Thousands of protesters took to the streets burning cars, looting stores, and setting up roadblocks in the streets.However, not all protests were violent. Most of the protesters nationwide are peaceful. Reports of injuries to both the police and protesters taking part in the protests have come out. Nicknamed for their safety vests, protestors known as gilet jaunes, the yellow vest movement, have created a political crisis for the French Government.

The protests have arisen from the recent increase in gas tax prices as a part of the government’s carbon tax reduction policy made to improve its environmental standings. In December of 2015 nearly every country in the world – 195 total – agreed on the first global pact aimed to reduce greenhouse gases. The idea behind the Paris Climate Accord was that every country would set goals to help reduce the amount of carbon emissions in order to slow climate change. The public’s resentment over these tax increases has escalated into these protests. Most of the protesters nationwide are peaceful. These mostly peaceful protests aren’t only concentrated in Paris; they can be found all over France in Nice, Marseilles, Lyon, Reims, and more as the movement continues to grow

The protests were originally thought to consist of the working class only, due to the distribution of wealth in France. This tax would disproportionately impact the middle and lower classes. However, the protests have since transformed into widespread discontent over Macron’s presidency as a whole, the high prices of living in France, and high unemployment rates. A protest that had started online morphed into a physical and violent movement. After several weeks of fairly contained protests, full scale riots erupted on Saturday, Dec. 1. The violence led to police deploying tear gas and water cannons against the protesters, and a reported 133 people were injured and 412 were arrested.

Macron has ordered his prime ministers to speak with leaders of this “yellow vest” movement, and the French government has decided they won’t implement the gas tax yet which is huge victory for the gilets jaunes. However, due to his high unpopularity rating and France’s high unemployment rate, experts say that the future is uncertain for Macron.
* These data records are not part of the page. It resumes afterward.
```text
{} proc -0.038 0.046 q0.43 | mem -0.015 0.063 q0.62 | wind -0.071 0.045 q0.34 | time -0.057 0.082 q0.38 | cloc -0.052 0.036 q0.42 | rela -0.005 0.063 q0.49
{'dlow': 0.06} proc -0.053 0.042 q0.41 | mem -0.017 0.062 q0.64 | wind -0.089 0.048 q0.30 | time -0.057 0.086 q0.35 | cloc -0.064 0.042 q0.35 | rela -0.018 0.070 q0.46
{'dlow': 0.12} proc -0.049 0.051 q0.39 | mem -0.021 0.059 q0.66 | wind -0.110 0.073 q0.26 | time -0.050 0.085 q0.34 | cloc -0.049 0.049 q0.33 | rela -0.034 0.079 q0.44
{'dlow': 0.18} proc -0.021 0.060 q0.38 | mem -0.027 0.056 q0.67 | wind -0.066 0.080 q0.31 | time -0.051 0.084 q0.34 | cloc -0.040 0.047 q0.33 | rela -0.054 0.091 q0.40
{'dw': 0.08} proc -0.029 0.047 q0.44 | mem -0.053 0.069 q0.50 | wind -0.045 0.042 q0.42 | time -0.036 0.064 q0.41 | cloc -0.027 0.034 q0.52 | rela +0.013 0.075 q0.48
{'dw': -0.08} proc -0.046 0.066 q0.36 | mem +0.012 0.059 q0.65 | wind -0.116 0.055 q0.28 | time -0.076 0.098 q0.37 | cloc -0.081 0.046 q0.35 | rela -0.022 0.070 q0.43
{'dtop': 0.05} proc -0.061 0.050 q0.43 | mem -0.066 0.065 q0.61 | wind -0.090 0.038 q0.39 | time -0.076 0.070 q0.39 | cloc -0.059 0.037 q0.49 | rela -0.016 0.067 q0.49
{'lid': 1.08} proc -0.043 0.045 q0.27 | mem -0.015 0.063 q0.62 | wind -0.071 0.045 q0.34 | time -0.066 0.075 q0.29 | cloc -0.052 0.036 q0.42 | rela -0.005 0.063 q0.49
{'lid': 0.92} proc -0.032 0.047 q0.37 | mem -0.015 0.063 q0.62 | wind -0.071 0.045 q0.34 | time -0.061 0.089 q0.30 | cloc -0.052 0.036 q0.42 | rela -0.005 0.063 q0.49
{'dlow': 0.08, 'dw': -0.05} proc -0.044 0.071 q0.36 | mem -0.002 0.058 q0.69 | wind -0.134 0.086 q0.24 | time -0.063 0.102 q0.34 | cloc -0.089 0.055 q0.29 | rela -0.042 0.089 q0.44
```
These French protests have inspired copycat protests in Belgium as well, raising the question on whether more of Europe will get involved. The movement is fairly apolitical, crossing over party lines and classes. The majority of the “yellow jacket” protesters are non-violent, but even still this increased pressure on the government might increase chances of the government reconsidering its policies.

As well as the protests, dozens of students in the Paris suburbs of Mantes- la-Jolie were forced to kneel on the ground outside their school on Thursday amid the unrest that has spread to schools as well. Students have begun protesting at almost 300 schools against strict university entrance requirements, and have added to the general unrest. Paris now prepares for another week of gilet jaunes protests.